ED 04/21 Windkraftzubau: NRW bremst Energiewende (S.19)
Mini-Windpark im Vorgarten Miniwindräder rechnen sich in Deutschland kaum: Genehmigungs- und Materialkosten sind hoch, die Vergütung für die produzierte Energie ist dagegen viel zu niedrig

Mini-Windpark im Vorgarten

Miniwindräder rechnen sich in Deutschland kaum: Genehmigungs- und Materialkosten sind hoch, die Vergütung für die produzierte Energie ist dagegen viel zu niedrig. Von Nicole Weinhold, Redaktion Neue Energie.

(1. Oktober 2007) - Die aktuelle Diskussion um den Klimawandel und steigende Energiepreise lässt viele Menschen nach einer sauberen, unabhängigen Möglichkeit der Stromversorgung Ausschau halten. Die Solaranlage auf dem eigenen Hausdach ist eine Möglichkeit. Was kaum bekannt ist: Derselbe Effekt lässt sich auch mit einer kleinen Windkraftanlage erzielen.

Zu den bekannteren Kleinanlagen- Lieferanten gehört die Conergy AG. Das Hamburger Regenerativunternehmen hatte 2005 den Kleinwindanlagen-Hersteller Inventus übernommen, das Anlagendesign verbessert und verkauft seither 6-kW- und 7,5-kW-Anlagen mit dem Namen Easywind 6 AC beziehungsweise DC. Die Turbinen setzt Conergy in erster Linie bei Kunden rund um das Mittelmeer zur dezentralen Energieversorgung ein. In Deutschland kommen die kleinen Windmühlen dagegen bisher nur vereinzelt zum Einsatz.

Hohe Kosten und viel Bürokratie

Der Grund: Hierzulande sind Kleinwindräder schlicht nicht rentabel.
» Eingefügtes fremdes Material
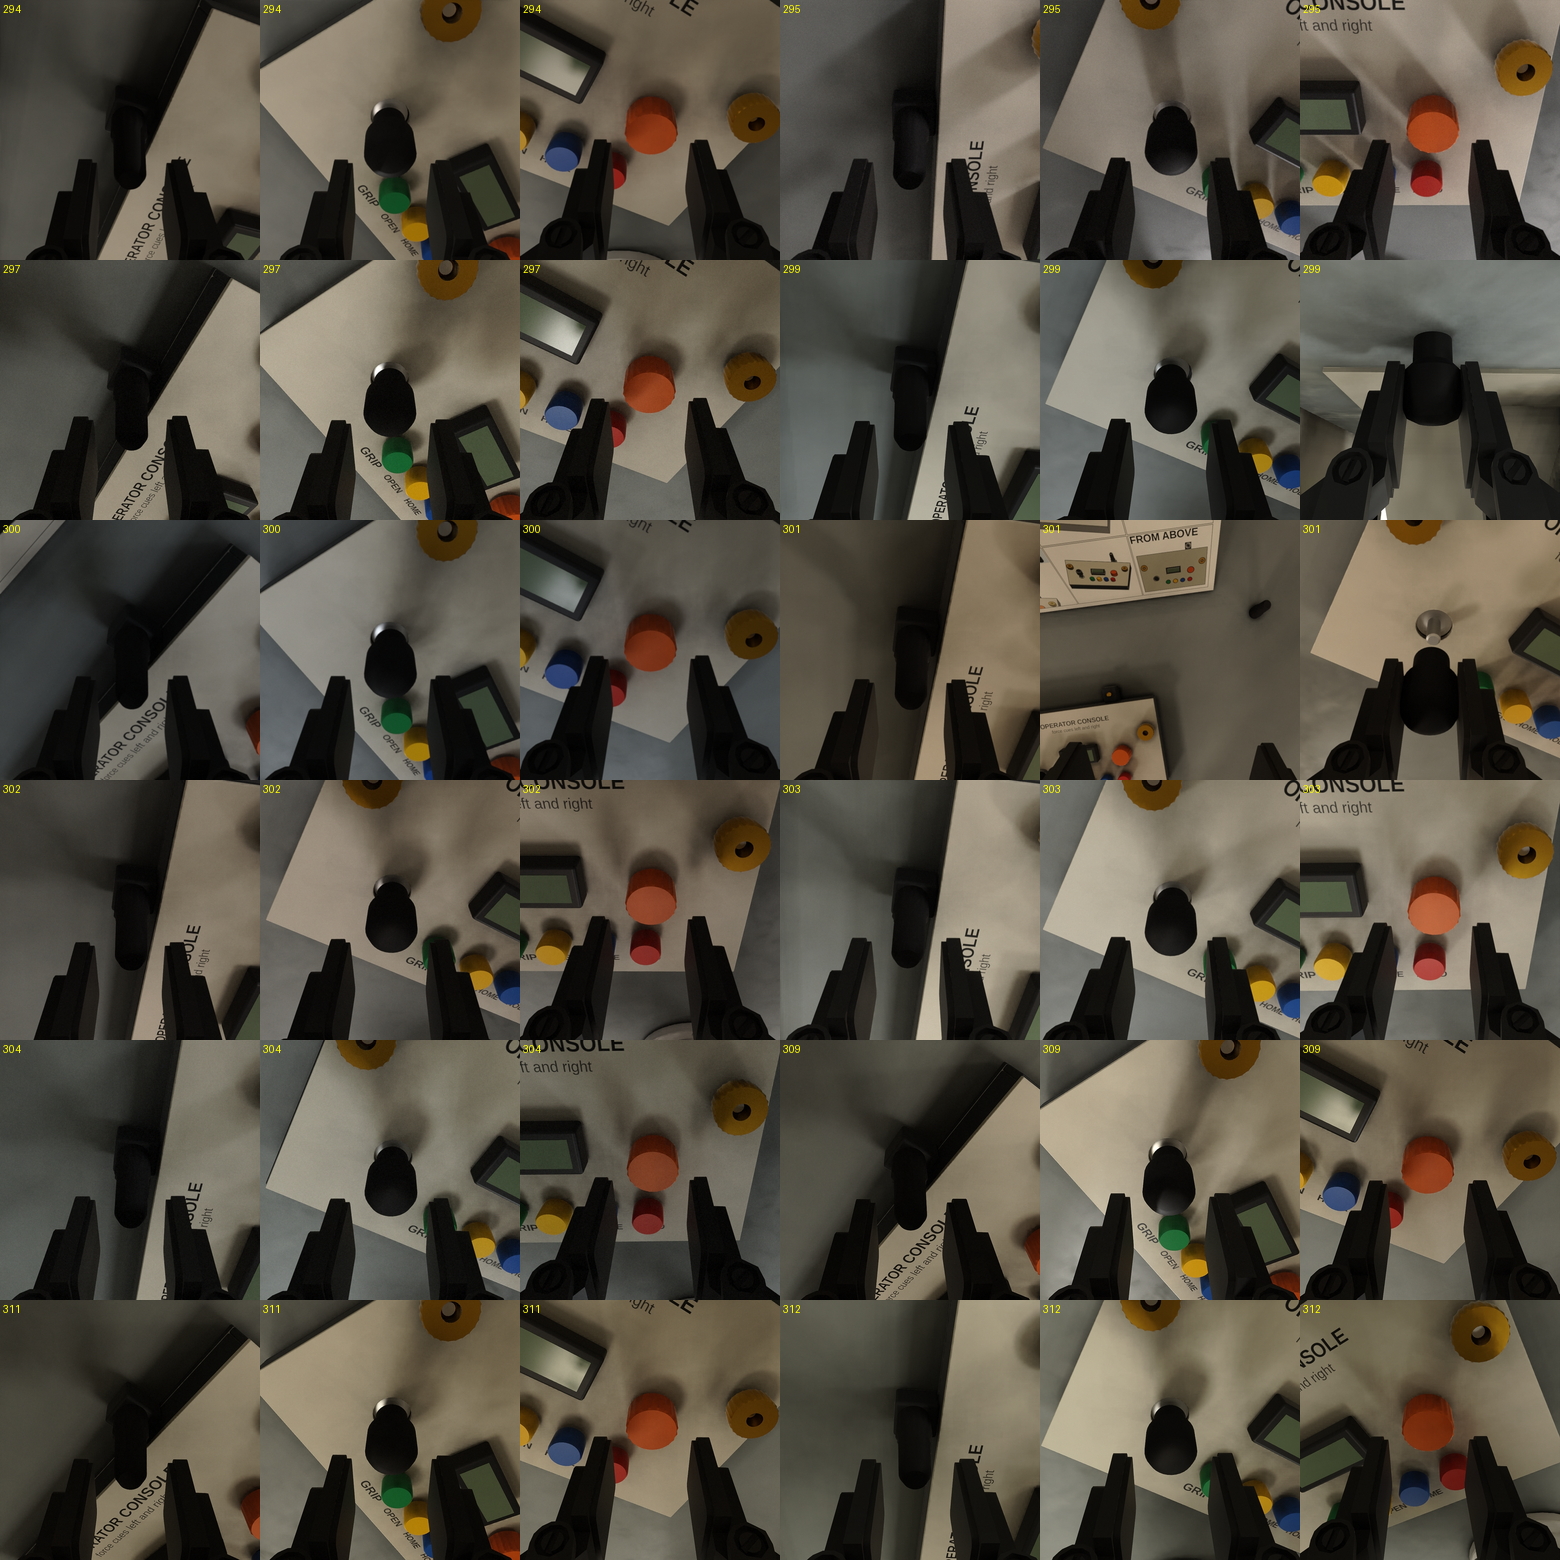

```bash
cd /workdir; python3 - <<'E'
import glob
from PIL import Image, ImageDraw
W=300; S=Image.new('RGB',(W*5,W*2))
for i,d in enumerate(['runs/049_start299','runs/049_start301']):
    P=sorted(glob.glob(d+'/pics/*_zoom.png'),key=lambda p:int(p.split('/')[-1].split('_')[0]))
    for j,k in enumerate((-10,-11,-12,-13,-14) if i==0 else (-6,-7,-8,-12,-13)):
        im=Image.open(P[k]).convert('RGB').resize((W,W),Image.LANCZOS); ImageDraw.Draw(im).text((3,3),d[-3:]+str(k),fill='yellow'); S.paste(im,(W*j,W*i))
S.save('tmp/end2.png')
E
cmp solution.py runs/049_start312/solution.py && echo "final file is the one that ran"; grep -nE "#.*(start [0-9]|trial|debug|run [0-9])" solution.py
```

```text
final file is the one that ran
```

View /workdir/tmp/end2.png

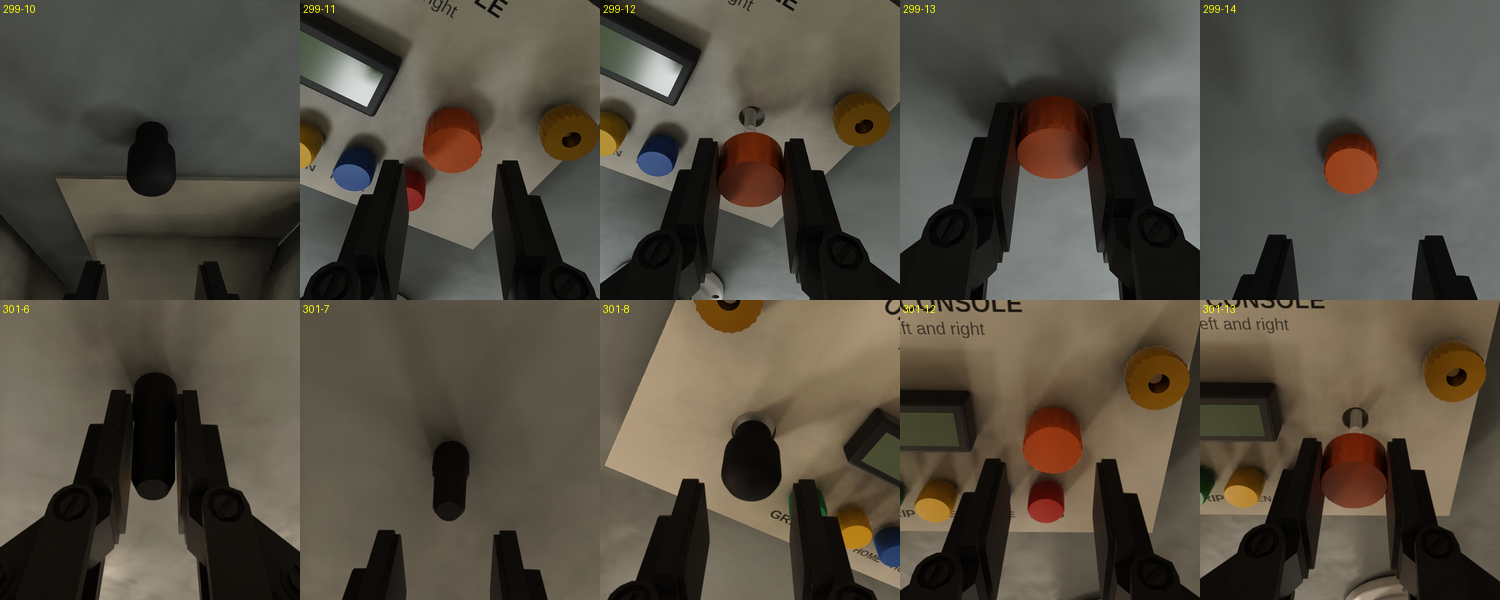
Da ist einmal das Material: Für die Turbine liegen die Kosten je nach Fabrikat zwischen 1.500 und 5.000 Euro pro Kilowatt (kW) Leistung, rund 1.000 bis 3.000 Euro fallen für Netzanschluss und Mast an. Das Kilowatt kann demnach 2.500 bis 8.000 Euro kosten. Zum Vergleich: Bei den großen Maschinen lautet die Faustformel 1.000 Euro pro kW. Also sind die Kleinen bis zu achtmal teurer als Große. Dafür machen sie mehr Spaß und man hat bei entsprechender Verschaltung auch Strom, wenn das Netz mal ausfällt und der Wind weht.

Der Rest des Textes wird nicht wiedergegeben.